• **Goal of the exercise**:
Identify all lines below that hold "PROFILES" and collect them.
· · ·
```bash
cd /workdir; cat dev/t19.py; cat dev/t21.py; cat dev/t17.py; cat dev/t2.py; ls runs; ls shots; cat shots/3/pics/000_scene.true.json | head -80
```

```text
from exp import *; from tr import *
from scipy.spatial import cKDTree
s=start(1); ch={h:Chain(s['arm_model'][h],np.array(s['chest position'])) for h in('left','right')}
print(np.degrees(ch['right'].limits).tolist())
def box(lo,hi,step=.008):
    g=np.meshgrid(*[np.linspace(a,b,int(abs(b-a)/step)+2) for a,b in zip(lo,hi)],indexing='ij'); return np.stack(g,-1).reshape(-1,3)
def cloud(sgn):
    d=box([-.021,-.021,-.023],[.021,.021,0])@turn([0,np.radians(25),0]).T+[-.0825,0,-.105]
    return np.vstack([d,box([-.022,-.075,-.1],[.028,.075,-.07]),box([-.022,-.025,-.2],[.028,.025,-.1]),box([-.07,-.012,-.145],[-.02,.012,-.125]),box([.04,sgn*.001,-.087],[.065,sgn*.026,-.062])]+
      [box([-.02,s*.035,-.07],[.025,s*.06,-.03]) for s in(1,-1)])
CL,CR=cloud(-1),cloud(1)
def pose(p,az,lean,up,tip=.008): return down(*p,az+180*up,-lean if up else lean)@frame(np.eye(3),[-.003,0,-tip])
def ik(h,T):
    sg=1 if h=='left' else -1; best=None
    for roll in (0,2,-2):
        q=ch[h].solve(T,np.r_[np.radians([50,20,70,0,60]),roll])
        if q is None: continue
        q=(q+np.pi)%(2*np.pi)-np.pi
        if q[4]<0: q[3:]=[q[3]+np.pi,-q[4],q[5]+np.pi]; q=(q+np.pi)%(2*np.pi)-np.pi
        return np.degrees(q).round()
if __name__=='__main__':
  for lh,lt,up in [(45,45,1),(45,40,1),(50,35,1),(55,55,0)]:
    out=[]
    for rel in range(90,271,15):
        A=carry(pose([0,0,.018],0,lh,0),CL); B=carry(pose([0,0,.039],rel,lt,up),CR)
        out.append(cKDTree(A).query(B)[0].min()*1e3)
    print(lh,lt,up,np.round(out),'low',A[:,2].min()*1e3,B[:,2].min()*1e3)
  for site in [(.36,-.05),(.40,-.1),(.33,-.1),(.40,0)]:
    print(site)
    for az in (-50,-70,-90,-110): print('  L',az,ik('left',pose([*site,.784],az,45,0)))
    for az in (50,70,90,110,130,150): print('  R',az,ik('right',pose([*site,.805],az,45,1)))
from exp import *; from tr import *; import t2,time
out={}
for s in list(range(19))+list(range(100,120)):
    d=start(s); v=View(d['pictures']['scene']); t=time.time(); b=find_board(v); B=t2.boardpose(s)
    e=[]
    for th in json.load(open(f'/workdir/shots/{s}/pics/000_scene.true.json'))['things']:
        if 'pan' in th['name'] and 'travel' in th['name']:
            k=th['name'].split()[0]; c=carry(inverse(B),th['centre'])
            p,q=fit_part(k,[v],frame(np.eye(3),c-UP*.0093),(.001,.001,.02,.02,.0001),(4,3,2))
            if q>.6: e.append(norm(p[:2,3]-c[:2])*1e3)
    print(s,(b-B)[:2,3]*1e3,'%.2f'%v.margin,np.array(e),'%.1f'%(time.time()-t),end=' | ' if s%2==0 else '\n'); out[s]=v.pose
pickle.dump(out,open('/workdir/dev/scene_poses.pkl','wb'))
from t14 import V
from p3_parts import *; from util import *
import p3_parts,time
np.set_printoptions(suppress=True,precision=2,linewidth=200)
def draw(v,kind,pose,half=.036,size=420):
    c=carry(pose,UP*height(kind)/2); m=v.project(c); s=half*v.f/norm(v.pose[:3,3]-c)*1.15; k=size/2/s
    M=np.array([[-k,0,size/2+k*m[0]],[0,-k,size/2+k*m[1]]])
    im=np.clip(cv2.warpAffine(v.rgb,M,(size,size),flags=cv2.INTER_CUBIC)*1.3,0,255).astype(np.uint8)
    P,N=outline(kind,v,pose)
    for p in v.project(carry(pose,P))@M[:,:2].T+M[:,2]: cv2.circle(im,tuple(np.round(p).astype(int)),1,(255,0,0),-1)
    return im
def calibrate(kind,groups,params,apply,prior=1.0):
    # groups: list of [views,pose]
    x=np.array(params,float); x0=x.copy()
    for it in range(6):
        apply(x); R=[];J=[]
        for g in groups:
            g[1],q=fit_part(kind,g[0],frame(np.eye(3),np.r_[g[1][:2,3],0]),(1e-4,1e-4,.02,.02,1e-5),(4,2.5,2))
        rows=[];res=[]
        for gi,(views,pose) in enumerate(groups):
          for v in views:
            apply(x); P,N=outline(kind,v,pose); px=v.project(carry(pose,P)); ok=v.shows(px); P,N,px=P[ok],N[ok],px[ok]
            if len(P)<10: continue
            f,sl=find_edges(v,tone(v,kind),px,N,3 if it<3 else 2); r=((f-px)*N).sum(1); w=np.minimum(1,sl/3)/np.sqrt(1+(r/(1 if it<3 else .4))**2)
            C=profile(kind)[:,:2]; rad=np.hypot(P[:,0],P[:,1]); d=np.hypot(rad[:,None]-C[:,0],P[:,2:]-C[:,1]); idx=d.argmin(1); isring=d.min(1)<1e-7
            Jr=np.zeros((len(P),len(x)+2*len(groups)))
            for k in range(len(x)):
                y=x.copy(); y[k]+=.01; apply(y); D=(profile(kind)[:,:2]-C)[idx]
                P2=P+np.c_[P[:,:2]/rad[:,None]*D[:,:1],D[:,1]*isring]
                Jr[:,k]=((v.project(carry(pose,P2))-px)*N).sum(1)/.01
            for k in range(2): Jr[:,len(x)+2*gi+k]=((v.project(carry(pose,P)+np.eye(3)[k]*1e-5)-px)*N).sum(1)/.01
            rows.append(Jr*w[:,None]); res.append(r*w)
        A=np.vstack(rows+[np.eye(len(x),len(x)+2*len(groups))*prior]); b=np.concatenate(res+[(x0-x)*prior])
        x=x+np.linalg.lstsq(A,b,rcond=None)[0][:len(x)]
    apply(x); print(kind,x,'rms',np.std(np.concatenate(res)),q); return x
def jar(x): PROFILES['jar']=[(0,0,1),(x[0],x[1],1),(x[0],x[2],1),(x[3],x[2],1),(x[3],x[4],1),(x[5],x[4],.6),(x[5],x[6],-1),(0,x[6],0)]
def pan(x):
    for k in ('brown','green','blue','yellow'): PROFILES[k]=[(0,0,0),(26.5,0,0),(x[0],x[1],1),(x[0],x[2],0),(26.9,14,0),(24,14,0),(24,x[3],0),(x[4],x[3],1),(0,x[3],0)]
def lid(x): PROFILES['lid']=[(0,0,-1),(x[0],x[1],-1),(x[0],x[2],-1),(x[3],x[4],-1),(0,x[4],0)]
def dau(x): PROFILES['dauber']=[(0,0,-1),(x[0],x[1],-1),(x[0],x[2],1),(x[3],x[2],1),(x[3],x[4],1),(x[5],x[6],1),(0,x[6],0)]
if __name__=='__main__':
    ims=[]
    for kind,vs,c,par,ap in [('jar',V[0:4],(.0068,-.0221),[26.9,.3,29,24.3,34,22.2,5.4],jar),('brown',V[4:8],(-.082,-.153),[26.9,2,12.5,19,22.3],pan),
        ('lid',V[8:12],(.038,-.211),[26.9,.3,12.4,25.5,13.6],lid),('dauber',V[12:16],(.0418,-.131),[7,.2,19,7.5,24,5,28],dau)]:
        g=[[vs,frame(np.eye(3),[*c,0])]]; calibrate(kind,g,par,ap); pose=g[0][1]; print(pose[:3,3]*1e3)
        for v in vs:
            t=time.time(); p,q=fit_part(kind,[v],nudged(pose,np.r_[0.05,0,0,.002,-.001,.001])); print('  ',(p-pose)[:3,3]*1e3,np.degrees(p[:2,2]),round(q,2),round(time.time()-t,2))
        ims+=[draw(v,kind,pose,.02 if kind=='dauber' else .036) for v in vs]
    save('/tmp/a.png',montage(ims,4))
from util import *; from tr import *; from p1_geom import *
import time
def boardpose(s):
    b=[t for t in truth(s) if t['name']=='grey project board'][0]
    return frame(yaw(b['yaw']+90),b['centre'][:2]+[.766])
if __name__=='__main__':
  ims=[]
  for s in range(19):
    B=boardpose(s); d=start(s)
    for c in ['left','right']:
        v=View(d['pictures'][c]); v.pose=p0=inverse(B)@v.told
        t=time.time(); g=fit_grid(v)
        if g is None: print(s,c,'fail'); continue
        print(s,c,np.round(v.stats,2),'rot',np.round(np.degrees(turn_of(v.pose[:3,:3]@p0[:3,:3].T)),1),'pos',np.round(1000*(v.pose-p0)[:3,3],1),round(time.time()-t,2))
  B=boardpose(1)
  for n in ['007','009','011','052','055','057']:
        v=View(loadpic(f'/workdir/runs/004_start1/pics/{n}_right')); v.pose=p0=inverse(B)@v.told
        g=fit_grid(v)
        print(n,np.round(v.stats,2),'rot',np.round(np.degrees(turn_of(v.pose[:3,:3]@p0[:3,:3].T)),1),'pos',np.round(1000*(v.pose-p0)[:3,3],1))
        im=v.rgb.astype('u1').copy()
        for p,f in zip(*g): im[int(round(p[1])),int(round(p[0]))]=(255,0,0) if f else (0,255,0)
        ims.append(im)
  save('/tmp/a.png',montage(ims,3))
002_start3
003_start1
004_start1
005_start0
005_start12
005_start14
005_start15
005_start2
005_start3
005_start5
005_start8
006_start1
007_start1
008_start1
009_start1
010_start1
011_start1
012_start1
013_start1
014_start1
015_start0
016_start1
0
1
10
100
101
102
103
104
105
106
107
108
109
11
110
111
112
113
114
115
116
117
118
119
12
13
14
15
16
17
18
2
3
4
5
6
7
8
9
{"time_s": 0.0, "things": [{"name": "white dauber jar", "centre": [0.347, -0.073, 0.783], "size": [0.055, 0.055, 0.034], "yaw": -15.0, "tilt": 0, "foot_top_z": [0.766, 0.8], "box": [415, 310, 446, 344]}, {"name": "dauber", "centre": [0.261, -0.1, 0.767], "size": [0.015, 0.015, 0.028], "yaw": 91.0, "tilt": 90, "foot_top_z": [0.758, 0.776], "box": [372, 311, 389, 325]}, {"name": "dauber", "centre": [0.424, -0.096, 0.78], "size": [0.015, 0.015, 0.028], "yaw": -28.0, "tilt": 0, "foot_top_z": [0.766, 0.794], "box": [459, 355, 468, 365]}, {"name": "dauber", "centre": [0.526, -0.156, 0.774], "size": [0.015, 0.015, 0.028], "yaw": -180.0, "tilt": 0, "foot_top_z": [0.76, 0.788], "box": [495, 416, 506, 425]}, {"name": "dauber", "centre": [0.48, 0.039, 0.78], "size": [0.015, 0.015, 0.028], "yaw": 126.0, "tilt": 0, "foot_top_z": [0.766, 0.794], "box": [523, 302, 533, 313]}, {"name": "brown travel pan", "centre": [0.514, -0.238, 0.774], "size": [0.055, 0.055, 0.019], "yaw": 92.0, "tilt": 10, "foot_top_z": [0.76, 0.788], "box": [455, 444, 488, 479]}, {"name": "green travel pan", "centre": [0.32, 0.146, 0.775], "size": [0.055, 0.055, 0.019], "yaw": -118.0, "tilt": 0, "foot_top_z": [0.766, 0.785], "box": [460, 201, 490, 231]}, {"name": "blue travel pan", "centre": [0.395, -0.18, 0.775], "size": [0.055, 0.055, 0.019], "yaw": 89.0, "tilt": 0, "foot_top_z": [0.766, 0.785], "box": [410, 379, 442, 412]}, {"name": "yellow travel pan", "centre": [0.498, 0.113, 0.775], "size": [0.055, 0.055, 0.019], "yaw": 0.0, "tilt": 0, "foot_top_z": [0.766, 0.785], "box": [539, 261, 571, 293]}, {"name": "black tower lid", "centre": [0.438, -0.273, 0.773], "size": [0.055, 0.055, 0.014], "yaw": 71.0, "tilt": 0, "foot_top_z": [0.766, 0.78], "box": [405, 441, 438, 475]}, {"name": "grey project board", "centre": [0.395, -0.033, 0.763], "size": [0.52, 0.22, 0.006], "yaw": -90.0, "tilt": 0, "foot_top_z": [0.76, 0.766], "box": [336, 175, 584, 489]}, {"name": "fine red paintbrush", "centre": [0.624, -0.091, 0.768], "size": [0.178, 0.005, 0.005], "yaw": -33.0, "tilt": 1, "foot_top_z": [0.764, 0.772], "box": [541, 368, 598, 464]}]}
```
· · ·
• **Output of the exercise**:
def jar(x): PROFILES['jar']=[(0,0,1),(x[0],x[1],1),(x[0],x[2],1),(x[3],x[2],1),(x[3],x[4],1),(x[5],x[4],.6),(x[5],x[6],-1),(0,x[6],0)]
    for k in ('brown','green','blue','yellow'): PROFILES[k]=[(0,0,0),(26.5,0,0),(x[0],x[1],1),(x[0],x[2],0),(26.9,14,0),(24,14,0),(24,x[3],0),(x[4],x[3],1),(0,x[3],0)]
def lid(x): PROFILES['lid']=[(0,0,-1),(x[0],x[1],-1),(x[0],x[2],-1),(x[3],x[4],-1),(0,x[4],0)]
def dau(x): PROFILES['dauber']=[(0,0,-1),(x[0],x[1],-1),(x[0],x[2],1),(x[3],x[2],1),(x[3],x[4],1),(x[5],x[6],1),(0,x[6],0)]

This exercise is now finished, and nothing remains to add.